No siempre es la retroalimentación lo que importa en las evaluaciones de fin de año.
Durante las fiestas, le pregunté a una amiga—una de alto rendimiento—cómo le iba en el trabajo. Se encogió de hombros y dijo, “Bueno, mi evaluación de fin de año y mi bono no fueron lo que esperaba,” a lo que yo respondí, “Sí, para ti y la mayoría de los que reportan a un jefe por debajo del promedio.” Confundida, ella preguntó, “¿Qué tiene que ver tener un jefe mediocre con mi evaluación de fin de año?”
Desafortunadamente, tiene todo que ver con tu evaluación. Verás, la verdad es que tu evaluación solo será tan buena como lo sea tu jefe.
Considerando que solo el 20% de los jefes reciben calificaciones excelentes de sus subordinados directos, muy pocos empleados se sentirán con energía y listos para afrontar el 2026.
De hecho, la mayoría de las personas entrarán al Año Nuevo habiendo experimentado uno de los resultados más desalentadores de reportar al otro 80% de los jefes: una evaluación de fin de año de promedio a deficiente. Y, para los de alto rendimiento, tal resultado está prácticamente garantizado.
Esto se debe a que el otro 80% de los jefes, aquellos cuya eficacia es de promedio a deficiente, son lo que yo llamo ‘líderes impostores’. Los líderes impostores poseen muy pocas verdaderas cualidades o rasgos de liderazgo, como visión, confianza o una dirección inspirada por el equipo, y a menudo usan su posición y poder para minimizar a quienes los rodean, especialmente a los de alto rendimiento.
Si eres un profesional de alto desempeño que reporta a un líder impostor, probablemente experimentarás una evaluación de fin de año frustrante, poco estimulante o confusa. Incluso puede que observes cómo un colega similar al líder impostor recibe halagos que deberían ser reservados solo para los verdaderamente destacados.

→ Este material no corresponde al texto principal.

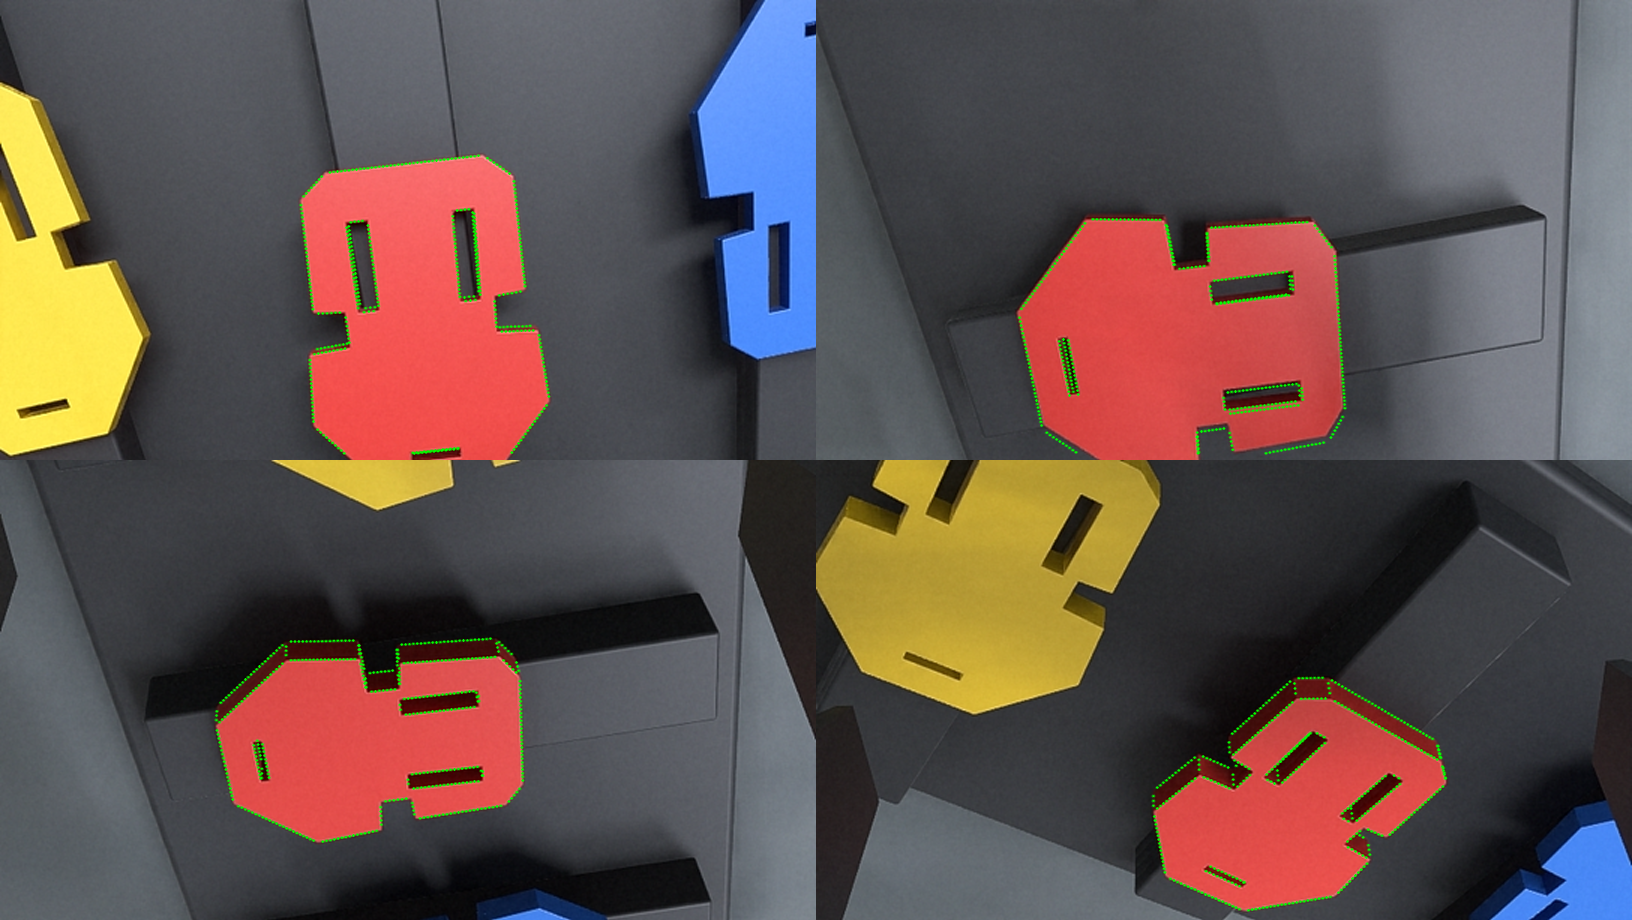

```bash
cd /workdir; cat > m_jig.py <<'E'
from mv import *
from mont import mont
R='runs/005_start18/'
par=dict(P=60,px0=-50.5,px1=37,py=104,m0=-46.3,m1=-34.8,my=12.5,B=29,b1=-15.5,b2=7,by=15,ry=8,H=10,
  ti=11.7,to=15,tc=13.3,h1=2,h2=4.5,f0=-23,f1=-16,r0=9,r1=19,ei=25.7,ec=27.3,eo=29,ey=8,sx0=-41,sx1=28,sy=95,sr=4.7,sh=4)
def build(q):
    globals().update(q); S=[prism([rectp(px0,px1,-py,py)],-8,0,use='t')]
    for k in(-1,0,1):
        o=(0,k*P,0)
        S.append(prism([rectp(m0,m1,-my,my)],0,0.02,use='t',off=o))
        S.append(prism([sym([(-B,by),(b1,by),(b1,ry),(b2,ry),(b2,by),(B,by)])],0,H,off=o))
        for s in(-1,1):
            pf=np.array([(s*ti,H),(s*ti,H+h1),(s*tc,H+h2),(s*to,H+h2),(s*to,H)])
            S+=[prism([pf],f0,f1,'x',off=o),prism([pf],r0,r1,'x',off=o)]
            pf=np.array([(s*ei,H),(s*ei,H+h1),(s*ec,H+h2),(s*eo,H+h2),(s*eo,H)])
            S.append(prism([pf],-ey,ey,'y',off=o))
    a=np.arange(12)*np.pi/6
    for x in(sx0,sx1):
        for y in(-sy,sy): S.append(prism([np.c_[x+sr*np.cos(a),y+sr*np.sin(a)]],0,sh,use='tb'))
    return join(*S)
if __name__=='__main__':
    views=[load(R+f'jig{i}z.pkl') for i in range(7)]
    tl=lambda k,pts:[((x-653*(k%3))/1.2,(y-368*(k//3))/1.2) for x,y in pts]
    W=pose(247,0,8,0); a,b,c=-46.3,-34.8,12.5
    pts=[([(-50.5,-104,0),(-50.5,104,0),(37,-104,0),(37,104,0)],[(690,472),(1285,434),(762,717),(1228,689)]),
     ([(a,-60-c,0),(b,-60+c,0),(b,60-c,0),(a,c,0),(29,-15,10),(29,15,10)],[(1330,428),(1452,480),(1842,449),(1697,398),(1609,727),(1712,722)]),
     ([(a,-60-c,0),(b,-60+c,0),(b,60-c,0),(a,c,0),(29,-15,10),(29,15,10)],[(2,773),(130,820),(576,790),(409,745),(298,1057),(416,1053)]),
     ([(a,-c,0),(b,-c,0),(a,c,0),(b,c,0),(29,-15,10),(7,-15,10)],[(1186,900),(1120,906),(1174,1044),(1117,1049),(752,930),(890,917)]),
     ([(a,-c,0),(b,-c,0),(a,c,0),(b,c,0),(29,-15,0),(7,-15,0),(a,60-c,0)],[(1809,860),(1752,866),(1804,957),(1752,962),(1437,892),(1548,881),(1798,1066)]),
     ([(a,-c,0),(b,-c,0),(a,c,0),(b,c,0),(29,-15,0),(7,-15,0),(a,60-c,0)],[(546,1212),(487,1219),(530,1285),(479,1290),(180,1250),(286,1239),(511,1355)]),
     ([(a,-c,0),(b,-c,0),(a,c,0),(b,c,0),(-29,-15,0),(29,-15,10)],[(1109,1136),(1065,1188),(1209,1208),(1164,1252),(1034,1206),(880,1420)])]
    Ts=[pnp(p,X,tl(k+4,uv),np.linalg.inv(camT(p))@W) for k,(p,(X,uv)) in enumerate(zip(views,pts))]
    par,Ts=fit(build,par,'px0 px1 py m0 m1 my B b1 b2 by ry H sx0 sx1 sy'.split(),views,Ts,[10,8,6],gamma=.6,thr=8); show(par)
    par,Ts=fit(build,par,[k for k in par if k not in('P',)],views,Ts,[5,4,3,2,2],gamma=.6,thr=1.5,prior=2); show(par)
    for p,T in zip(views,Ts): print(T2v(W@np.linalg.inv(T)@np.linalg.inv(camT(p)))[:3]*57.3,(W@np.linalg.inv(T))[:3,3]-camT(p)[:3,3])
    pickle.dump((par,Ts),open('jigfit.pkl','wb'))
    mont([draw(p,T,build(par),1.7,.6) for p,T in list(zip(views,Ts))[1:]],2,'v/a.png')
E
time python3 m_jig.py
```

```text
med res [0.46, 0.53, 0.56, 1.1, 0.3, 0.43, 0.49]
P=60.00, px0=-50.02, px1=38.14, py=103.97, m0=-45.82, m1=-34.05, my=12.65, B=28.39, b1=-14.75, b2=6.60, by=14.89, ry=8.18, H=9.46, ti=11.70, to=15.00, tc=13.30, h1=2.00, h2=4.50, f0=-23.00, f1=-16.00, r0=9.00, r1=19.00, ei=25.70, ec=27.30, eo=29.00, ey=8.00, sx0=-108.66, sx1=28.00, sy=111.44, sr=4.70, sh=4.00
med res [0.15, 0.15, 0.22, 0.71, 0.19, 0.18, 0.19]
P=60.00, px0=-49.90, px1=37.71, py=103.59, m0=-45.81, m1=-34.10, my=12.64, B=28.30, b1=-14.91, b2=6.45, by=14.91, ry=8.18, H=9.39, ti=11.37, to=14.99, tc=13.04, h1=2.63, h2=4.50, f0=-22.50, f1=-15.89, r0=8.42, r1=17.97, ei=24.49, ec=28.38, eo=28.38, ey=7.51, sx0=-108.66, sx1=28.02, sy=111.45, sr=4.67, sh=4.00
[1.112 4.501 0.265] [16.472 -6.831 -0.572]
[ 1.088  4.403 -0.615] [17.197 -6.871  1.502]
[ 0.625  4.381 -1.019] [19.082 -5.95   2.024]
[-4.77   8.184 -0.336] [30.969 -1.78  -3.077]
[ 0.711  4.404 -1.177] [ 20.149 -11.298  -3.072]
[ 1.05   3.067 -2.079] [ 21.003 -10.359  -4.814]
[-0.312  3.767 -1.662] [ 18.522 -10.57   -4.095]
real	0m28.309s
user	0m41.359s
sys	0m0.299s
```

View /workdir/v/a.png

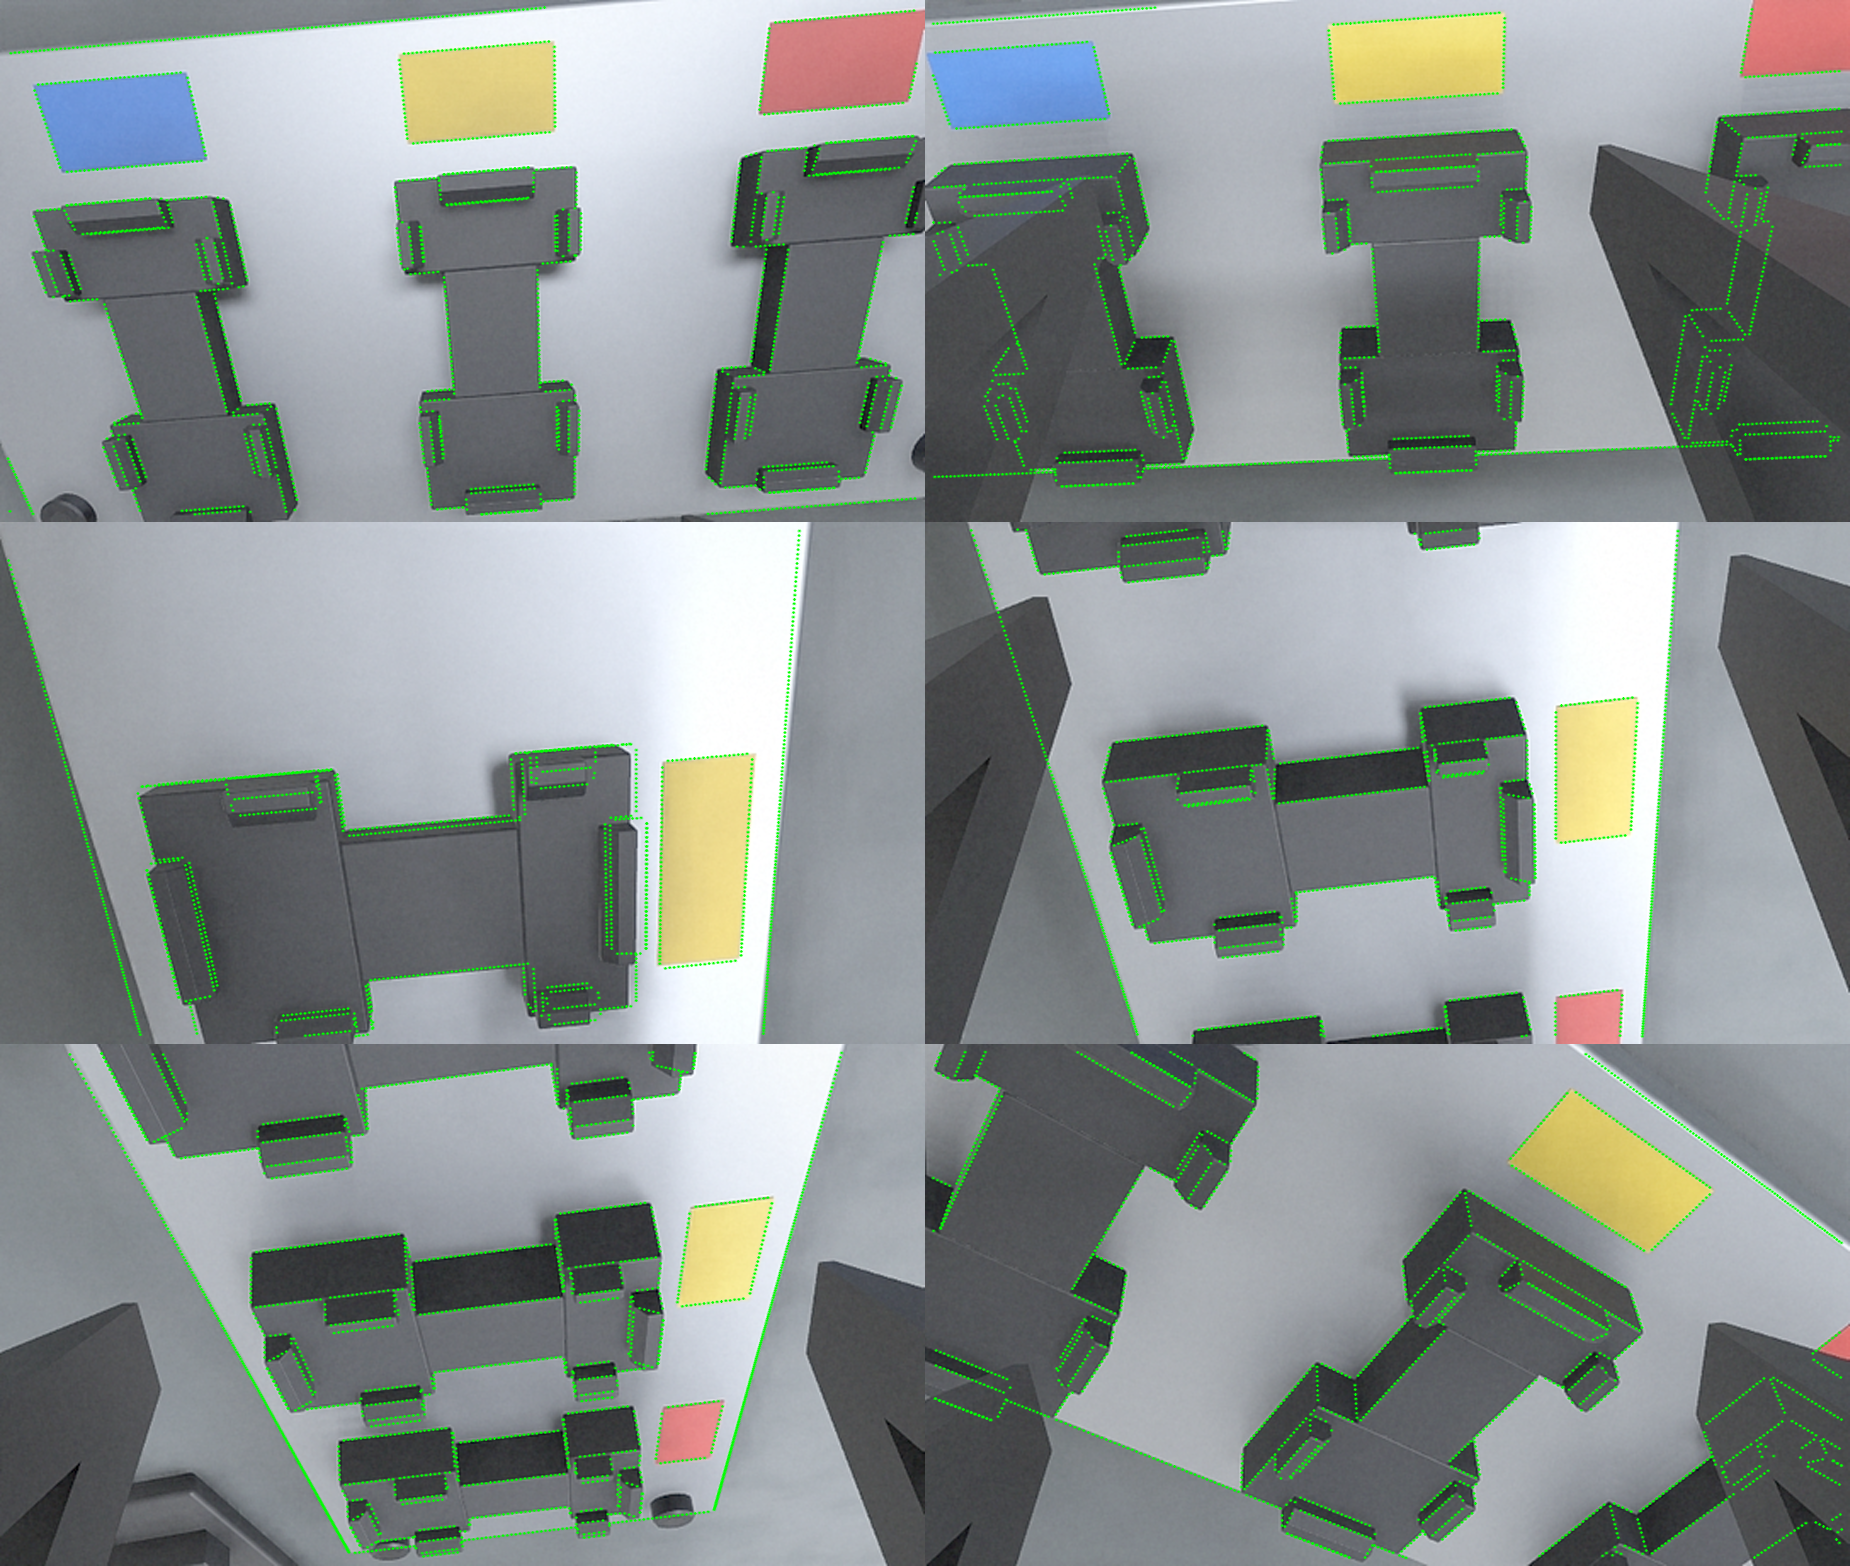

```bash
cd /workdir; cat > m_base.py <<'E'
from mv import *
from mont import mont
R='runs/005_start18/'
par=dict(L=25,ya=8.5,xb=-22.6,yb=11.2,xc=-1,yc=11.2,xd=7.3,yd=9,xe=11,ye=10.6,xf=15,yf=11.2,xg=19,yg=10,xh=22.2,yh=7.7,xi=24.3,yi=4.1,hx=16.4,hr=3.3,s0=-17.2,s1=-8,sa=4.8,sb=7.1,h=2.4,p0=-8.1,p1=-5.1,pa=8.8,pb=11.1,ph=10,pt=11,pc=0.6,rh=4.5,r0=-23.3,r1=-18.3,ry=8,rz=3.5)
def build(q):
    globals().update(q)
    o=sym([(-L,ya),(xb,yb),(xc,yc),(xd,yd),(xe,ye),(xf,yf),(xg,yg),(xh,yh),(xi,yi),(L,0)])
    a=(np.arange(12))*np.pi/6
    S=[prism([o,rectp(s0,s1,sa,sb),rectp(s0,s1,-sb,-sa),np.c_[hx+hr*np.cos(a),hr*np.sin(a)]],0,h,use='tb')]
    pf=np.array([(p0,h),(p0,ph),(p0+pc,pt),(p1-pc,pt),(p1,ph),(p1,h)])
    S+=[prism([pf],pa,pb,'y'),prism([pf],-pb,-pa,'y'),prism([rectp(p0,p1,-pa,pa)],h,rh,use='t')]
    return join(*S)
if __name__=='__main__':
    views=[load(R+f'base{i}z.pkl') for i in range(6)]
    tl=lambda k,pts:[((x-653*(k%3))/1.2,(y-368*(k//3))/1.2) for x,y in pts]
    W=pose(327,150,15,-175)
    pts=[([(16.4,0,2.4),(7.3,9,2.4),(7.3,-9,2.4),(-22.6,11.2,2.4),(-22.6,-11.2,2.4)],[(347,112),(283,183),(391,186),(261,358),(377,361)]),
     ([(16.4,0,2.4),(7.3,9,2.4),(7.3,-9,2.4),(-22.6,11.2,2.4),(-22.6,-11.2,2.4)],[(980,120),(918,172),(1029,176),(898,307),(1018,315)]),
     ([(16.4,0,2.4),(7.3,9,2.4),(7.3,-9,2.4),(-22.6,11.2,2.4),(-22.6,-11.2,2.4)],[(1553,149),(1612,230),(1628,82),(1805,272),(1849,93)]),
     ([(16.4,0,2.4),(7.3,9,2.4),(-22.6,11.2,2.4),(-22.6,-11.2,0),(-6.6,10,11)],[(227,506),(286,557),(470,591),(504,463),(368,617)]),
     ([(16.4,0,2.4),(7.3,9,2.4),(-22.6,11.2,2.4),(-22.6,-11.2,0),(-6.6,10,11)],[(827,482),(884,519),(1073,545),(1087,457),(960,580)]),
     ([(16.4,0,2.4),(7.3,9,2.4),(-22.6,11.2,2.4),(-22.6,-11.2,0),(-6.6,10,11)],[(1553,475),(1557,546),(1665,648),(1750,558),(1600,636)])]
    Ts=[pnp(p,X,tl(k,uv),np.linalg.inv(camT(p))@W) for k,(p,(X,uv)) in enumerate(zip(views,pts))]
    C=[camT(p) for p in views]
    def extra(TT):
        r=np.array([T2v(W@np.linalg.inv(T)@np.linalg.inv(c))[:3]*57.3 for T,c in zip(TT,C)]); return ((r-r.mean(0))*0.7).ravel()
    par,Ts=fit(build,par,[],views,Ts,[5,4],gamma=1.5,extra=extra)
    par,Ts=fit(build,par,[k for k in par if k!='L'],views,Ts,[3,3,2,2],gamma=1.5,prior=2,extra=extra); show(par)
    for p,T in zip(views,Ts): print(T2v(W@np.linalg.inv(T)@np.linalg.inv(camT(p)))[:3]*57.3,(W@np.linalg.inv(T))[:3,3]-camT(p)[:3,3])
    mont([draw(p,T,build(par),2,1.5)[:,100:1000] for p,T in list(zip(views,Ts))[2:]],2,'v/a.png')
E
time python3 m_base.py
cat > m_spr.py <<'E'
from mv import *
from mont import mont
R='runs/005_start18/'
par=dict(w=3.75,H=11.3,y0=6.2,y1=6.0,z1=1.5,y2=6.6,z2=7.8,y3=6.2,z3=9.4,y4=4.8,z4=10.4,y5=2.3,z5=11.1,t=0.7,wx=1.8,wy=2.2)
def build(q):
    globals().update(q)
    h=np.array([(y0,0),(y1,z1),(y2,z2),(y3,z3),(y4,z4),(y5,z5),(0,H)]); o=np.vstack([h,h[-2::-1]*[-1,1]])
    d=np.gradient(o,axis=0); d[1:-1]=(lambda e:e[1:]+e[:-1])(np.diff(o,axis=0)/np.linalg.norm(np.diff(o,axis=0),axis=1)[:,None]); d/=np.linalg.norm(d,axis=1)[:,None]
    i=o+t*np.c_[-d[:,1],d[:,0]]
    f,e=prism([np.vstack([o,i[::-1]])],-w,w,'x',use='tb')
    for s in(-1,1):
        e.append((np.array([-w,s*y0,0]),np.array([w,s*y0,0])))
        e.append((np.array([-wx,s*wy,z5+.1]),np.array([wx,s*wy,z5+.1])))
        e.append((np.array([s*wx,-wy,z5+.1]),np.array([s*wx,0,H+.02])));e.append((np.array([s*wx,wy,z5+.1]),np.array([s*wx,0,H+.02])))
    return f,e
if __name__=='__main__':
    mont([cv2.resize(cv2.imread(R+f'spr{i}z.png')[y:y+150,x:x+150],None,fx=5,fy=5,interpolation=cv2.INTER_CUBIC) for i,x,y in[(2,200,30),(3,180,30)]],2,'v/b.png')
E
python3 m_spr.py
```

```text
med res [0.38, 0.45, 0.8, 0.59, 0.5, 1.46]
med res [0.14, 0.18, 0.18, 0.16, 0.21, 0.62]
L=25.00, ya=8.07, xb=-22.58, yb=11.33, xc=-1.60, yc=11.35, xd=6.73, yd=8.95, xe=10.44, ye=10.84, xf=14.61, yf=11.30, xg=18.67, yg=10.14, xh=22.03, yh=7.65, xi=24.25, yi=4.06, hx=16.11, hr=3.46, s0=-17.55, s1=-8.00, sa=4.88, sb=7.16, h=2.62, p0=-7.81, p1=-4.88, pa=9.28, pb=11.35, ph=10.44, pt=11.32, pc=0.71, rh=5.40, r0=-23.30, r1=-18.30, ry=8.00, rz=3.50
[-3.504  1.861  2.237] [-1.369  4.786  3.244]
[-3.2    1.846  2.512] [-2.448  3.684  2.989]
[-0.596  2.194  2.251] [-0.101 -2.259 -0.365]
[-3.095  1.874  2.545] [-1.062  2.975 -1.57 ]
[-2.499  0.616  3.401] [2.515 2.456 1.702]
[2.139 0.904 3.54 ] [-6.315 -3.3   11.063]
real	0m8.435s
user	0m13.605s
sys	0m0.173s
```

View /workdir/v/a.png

No parece justo, y no lo es. Pero, si estás comprometido con convertirte en un excelente líder o aspiras a una promoción para tener un mayor impacto, esto es lo que necesitas saber:
Un líder impostor o una evaluación mediocre no definen toda una carrera.
Sí, es difícil no recibir reconocimiento por los resultados conseguidos con tanto esfuerzo. O que a tu jefe no le interese tu desarrollo profesional o el efecto positivo que has tenido en tu equipo, la empresa e incluso en tu comunidad.
Si estás buscando diseñar una carrera exitosa, aquí tienes una perspectiva y algunos consejos para empezar el año con el pie derecho.
Los de Alto Desempeño Mantienen la Mentalidad Correcta
Las personas de alto desempeño entienden las opiniones de los demás como aportes a su propia autoevaluación. ¿Cuáles son sus preguntas clave? ¿Qué aprendí, dónde crecí e impacté, y qué oportunidad necesito el próximo año para crecer sobre estas nuevas habilidades?
Los de Alto Desempeño Aprovechan las Evaluaciones de Fin de Año Como Una Oportunidad Encubierta
Cada situación difícil te permite fortalecer nuevas habilidades, así que planea responder como el profesional de alto desempeño que eres. Utiliza esto como una oportunidad para fortalecer tu sólida reputación gestionando la situación.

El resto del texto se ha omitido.